Organ recipients’ health insurance covers medical costs for the donors’ surgery. If the recipient has the financial means, he or she can, reimburse the donor for travel and lodging costs, but they can’t — by law — pay for anything else. Donors are then responsible for their post-medical care costs, lost wages, spousal travel and lodging costs and even the possibility of losing their job – between $5,000 to $20,000 in additional costs on average — which make donation financially challenging.

Anastasia Darwish, executive director of the American Transplant Foundation, which has helped 349 living donors cover these costs, is among those who say current policies are inadequate.

“This isn’t about compensation, it’s about removing the barriers toward living donation,” said Darwish, who was not involved in the study.

Some state policies try to offset this burden with a tax credit for those who donate an organ, but it equates to only about $600 – a small share of the donor’s costs.
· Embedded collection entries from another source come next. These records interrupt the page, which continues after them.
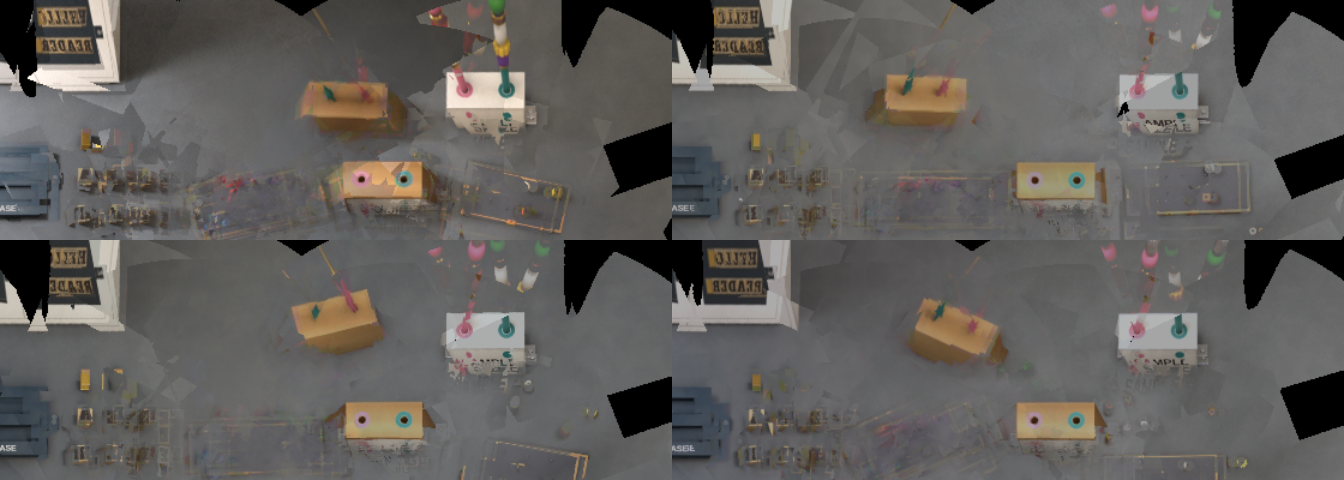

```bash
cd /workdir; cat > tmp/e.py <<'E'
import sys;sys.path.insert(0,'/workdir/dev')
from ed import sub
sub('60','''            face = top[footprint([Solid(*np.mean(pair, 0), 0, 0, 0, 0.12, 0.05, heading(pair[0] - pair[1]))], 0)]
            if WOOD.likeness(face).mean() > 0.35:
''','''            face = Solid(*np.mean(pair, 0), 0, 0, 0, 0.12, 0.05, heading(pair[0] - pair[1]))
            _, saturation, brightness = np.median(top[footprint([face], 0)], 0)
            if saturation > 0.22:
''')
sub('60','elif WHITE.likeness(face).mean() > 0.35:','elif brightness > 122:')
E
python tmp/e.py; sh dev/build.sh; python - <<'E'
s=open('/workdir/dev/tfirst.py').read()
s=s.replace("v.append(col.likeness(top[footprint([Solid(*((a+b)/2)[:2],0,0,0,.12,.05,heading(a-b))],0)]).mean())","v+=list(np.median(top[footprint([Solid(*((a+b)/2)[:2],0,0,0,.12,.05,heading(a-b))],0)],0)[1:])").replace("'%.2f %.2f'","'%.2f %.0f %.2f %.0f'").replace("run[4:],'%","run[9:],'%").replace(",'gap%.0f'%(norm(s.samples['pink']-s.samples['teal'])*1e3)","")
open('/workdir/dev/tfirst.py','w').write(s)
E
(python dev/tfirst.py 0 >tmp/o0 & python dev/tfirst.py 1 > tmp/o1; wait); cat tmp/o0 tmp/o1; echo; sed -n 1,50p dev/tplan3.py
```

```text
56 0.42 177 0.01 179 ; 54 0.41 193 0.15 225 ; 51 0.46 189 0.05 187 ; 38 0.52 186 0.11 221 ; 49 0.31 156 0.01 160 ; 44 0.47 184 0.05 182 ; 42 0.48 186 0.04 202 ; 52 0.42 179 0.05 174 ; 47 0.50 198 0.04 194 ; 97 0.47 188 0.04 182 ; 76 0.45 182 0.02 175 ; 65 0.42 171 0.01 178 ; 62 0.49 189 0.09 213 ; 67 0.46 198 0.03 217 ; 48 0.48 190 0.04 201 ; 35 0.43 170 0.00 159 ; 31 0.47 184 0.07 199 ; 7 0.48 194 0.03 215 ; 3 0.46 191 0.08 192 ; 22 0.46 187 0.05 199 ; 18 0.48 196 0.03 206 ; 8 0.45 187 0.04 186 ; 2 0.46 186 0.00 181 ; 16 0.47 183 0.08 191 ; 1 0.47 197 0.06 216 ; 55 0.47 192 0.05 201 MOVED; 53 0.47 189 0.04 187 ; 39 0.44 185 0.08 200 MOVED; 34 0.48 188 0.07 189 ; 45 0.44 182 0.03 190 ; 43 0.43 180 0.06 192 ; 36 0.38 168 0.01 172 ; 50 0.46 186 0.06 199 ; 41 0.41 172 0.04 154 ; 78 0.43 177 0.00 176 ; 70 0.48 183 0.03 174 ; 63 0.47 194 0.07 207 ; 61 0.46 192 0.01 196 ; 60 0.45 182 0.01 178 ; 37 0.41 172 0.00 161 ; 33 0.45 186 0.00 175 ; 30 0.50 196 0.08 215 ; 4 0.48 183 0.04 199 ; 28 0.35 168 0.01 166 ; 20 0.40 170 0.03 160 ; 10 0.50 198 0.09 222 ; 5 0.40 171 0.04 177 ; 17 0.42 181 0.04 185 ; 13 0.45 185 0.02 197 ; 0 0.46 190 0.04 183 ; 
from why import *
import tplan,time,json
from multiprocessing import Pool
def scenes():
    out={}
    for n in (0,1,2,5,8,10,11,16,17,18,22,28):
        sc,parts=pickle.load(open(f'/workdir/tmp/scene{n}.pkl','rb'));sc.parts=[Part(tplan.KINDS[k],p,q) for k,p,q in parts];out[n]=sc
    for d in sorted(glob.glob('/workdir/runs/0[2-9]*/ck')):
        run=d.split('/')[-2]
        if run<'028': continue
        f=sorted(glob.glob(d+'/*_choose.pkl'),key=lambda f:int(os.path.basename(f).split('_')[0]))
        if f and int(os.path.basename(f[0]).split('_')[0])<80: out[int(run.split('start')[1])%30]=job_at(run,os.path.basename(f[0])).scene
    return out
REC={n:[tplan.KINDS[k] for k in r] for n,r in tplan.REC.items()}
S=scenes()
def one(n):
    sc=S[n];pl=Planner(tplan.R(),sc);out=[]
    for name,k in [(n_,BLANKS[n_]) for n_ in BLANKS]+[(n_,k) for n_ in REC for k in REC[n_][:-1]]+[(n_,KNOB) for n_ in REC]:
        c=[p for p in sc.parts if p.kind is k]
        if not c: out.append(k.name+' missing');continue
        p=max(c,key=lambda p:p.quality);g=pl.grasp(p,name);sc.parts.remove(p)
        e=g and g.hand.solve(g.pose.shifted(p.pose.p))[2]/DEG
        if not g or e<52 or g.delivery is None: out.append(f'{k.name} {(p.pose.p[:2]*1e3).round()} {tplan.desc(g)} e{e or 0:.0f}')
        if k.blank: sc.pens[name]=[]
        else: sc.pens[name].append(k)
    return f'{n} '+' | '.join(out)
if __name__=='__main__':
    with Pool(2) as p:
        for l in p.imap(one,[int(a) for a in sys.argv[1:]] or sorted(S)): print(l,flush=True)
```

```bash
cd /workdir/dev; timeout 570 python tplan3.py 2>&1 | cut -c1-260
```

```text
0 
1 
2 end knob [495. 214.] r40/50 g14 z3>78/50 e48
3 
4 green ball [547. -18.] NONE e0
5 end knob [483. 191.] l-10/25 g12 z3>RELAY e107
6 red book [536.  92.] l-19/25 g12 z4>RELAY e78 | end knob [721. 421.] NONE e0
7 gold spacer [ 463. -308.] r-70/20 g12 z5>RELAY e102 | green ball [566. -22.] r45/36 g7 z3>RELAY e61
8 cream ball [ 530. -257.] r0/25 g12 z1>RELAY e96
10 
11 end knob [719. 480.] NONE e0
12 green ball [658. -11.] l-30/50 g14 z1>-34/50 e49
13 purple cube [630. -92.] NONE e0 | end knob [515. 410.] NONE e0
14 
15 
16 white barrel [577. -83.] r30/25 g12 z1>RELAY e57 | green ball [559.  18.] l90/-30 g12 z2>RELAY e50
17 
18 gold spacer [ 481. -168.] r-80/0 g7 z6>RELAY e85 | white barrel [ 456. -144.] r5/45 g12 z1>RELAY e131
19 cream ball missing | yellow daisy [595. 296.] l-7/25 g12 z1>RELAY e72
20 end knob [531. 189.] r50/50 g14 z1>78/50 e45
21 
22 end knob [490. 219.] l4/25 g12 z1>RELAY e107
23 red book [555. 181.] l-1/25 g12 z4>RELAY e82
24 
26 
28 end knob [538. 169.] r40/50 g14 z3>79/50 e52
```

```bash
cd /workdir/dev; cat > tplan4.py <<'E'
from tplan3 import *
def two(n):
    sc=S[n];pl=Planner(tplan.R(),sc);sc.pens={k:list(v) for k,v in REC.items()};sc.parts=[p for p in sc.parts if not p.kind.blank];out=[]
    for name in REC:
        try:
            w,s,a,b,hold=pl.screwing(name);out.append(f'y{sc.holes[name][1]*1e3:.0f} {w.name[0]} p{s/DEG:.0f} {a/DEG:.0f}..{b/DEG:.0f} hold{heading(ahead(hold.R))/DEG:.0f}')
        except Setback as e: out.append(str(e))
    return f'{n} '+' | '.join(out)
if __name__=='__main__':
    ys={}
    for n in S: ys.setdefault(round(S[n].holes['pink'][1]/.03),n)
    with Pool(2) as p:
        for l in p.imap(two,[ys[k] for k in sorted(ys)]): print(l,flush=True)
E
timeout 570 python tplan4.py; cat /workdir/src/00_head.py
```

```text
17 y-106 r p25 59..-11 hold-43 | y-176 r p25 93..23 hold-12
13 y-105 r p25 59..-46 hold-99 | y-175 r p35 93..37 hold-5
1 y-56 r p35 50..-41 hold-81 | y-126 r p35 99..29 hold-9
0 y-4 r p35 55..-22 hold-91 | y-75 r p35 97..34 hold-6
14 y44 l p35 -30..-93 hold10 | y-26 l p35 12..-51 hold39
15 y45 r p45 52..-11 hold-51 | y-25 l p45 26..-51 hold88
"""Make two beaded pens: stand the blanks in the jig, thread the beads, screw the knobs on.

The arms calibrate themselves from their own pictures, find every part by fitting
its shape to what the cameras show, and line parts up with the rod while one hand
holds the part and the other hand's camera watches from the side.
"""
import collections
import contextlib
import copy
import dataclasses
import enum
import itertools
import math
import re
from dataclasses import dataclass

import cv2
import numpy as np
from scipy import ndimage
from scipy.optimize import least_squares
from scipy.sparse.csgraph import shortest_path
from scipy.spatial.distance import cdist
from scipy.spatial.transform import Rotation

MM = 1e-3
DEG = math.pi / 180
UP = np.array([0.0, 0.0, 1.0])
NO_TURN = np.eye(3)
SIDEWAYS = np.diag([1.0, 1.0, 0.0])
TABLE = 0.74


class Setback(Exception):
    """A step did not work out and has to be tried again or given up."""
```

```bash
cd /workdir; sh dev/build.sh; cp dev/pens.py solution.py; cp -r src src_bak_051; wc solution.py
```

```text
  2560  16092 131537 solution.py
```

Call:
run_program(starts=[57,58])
But, according to a 2012 study, it would take around $10,000 to motivate someone to donate an organ. In addition, transplant advocates say that getting the tax credit requires filing complex tax forms and many people may not know the program exists.

“The people that need the help are people that a measly tax credit would not help a year later,” Fry-Revere said, whose group provides grants to donors for after-care and lost wages. She suggests a system where a kidney donor could donate to someone on the top of the wait list in exchange for getting a loved one moved further up on the list.

Fry-Revere says incentives are needed, but it’s more about making it financially feasible for a friend or loved one to donate an organ. Pure monetary rewards for donated organs, she argues, could quickly pave the way for the poorest people being exploited.

Few — and only the most needy — would “take the $5,000 for a kidney, and it would get a bad reputation,” Fry-Revere said.

Dr. Sally Satel, psychiatry lecturer at the Yale University School of Medicine, suggested taking financial incentives even further — to go beyond softening the financial ramifications of donation to repay donors through money put into retirement funds, payment for college or the like.

“It is time to test incentives, to reward people who are willing to save the life of a stranger through donation,” she wrote in an commentary accompanying the study. “Altruism is not enough. Pilot trials of incentives are needed.”